WPVL-FM
- Platteville, Wisconsin; United States;
- Broadcast area: Dubuque, Iowa
- Frequency: 107.1 MHz
- Branding: Xtreme 107.1

Programming
- Format: Contemporary hits
- Affiliations: Premiere Networks Westwood One

Ownership
- Owner: Morgan Murphy Media; (QueenB Radio Wisconsin, Inc.);
- Sister stations: KIYX, WGLR-FM, WPVL

History
- Former call signs: WSWW-FM, WKPL
- Call sign meaning: Platteville

Technical information
- Licensing authority: FCC
- Facility ID: 35513
- Class: A
- ERP: 4,200 watts
- HAAT: 120 meters (390 ft)
- Transmitter coordinates: 42°41′27.00″N 90°37′26.00″W﻿ / ﻿42.6908333°N 90.6238889°W

Links
- Public license information: Public file; LMS;
- Webcast: Listen live
- Website: x1071.com

= WPVL-FM =

Radio station in Wisconsin, United States

WPVL-FM (107.1 FM, "Xtreme 107.1") is a commercial radio station licensed to Platteville, Wisconsin, United States, and serving the Platteville and Dubuque, Iowa, areas. Broadcasting a contemporary hit format, the station is currently owned by Morgan Murphy Media.

==History==
The station went on the air as WSWW-FM. ("South West Wisconsin").
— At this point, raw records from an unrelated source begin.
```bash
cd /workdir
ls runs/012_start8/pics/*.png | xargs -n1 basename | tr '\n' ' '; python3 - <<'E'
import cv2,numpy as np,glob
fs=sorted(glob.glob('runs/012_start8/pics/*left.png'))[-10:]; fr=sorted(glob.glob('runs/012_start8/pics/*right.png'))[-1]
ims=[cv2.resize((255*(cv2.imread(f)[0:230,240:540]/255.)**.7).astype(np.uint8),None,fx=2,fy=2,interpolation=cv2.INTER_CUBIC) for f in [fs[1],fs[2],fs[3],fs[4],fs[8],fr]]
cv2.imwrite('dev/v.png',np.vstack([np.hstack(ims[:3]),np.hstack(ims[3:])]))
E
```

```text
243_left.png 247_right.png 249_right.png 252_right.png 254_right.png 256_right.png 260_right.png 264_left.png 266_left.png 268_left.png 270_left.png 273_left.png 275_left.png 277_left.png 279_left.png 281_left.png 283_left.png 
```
WSWW-AM and WSWW-FM were owned by Bob and Mary Bodden from 1955 to 1983. In 1983, the stations were sold to Edward Kramer of Kramer Broadcasting and the call letters were changed to WTOQ-AM and WKPL-FM. In 1995, the stations were sold to an investment group led by Paul Braun. On 1995-09-01, the station changed its call sign to the current WPVL-FM. In 1998, as part of a merger with radio stations WGLR-AM and FM in Lancaster, Wisconsin, the group of stations were bought by Morgan Murphy Media and became known as QueenB Radio.

==Station programming==
WPVL-FM mixes local hosts with syndicated programming throughout the broadcast day. Weekend hours contain a mix of local voice-tracking and syndicated shows. WPVL-FM is Dubuque and southwest Wisconsin's home for the syndicated program On-Air with Ryan Seacrest, which airs weekdays from Noon to 4pm. Xtreme 107.1 also carries the syndicated American Top 40 on Weekends.